High school life was fine—I know how to carry on basic conversations around food and what we were eating for dinner, time and days of the week I needed to be picked up, simple things like my emotions and the weather and things I did at school. But adult life? I’m not able to share the nuances of my job and what I do for 40 hours a week. I don’t have any language at all to talk about politics. Some of the words I use to explain my faith and my experiences trying to participate in church life and follow God sound hopelessly naive or hollow. Even talking about an upcoming wedding is painful when I don’t know the words to basic relational terms. Conversations are derailed by abrupt tangents to ask, “how do you say this in Chinese again?” Emotions are heightened as frustration builds, a frustration not even about the topic at hand or of differing opinions, but from simply not being understood.
It takes a lot of energy to respond to someone who is completely misinterpreting what you’re saying. Continuing the conversation is like photocopying an image over and over again—the image only gets blurrier as time goes on until you lose all resolution of what you’re actually trying to communicate.
It’s sad to me. I have the intention to connect and share with my parents, but the extra friction of not having the right words, frustrations arising out of miscommunications, makes it a lot harder to find those conversations where we are both on the same wavelength. It’s not even just the language barrier, too. There are so many other dimensions in which meaning gets lost: generational differences, pop culture references, manner of speaking and living, different outlooks and life stages.
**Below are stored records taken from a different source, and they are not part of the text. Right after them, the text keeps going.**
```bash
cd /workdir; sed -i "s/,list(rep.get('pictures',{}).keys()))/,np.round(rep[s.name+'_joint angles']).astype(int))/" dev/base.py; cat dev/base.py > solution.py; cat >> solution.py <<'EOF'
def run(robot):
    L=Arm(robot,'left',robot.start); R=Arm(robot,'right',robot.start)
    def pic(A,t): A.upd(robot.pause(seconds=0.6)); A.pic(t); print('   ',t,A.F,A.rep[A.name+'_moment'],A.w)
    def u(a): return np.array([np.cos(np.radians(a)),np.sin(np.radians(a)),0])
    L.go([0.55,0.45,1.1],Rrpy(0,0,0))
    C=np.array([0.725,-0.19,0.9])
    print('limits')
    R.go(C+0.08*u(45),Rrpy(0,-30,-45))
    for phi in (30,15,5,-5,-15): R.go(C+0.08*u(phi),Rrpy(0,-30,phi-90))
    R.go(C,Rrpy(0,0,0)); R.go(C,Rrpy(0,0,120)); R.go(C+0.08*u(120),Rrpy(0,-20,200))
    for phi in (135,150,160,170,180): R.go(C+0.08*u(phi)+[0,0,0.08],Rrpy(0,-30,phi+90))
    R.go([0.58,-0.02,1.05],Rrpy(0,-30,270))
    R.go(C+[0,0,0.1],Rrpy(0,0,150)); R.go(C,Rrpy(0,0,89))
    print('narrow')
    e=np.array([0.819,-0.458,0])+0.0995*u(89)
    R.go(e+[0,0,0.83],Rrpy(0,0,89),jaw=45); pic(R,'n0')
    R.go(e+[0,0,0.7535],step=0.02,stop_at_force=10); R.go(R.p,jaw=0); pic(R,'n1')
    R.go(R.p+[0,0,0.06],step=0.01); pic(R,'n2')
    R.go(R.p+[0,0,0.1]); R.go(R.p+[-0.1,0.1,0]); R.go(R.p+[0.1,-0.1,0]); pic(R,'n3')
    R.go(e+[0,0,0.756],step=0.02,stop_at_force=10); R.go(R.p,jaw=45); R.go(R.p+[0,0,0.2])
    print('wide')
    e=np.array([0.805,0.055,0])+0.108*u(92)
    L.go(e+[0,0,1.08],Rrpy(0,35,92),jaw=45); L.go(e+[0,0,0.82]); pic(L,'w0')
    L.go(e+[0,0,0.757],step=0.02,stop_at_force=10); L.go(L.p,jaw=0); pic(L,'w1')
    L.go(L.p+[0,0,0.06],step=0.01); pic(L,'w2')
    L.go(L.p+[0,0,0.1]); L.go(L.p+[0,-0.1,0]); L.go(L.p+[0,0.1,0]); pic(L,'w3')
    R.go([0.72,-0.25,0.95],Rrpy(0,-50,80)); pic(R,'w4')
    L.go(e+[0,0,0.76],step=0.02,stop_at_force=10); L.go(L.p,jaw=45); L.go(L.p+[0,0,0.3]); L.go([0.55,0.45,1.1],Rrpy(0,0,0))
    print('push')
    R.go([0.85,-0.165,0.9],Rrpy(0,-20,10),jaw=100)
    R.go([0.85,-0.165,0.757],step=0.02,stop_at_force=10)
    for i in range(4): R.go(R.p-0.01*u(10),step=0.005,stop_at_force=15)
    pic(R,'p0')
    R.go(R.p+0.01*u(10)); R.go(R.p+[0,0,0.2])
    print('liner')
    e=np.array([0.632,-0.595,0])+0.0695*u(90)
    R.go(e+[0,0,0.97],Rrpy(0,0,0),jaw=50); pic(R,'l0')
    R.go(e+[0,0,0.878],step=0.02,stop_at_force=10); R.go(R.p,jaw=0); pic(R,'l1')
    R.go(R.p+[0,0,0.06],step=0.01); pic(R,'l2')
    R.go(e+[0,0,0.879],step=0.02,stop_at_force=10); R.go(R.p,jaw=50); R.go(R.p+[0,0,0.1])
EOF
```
We are learning what it means to adjust our relationship from a strictly parent-child relationship to a more adult to adult one. We are learning what it means to love each other in our different respective love languages (practical needs vs. emotional support, for example, or empathy vs. advice). We are respecting each other’s needs and still trying to make each other a priority in a distancing relationship. The intent is there, but the gap in between us is not always easy to traverse.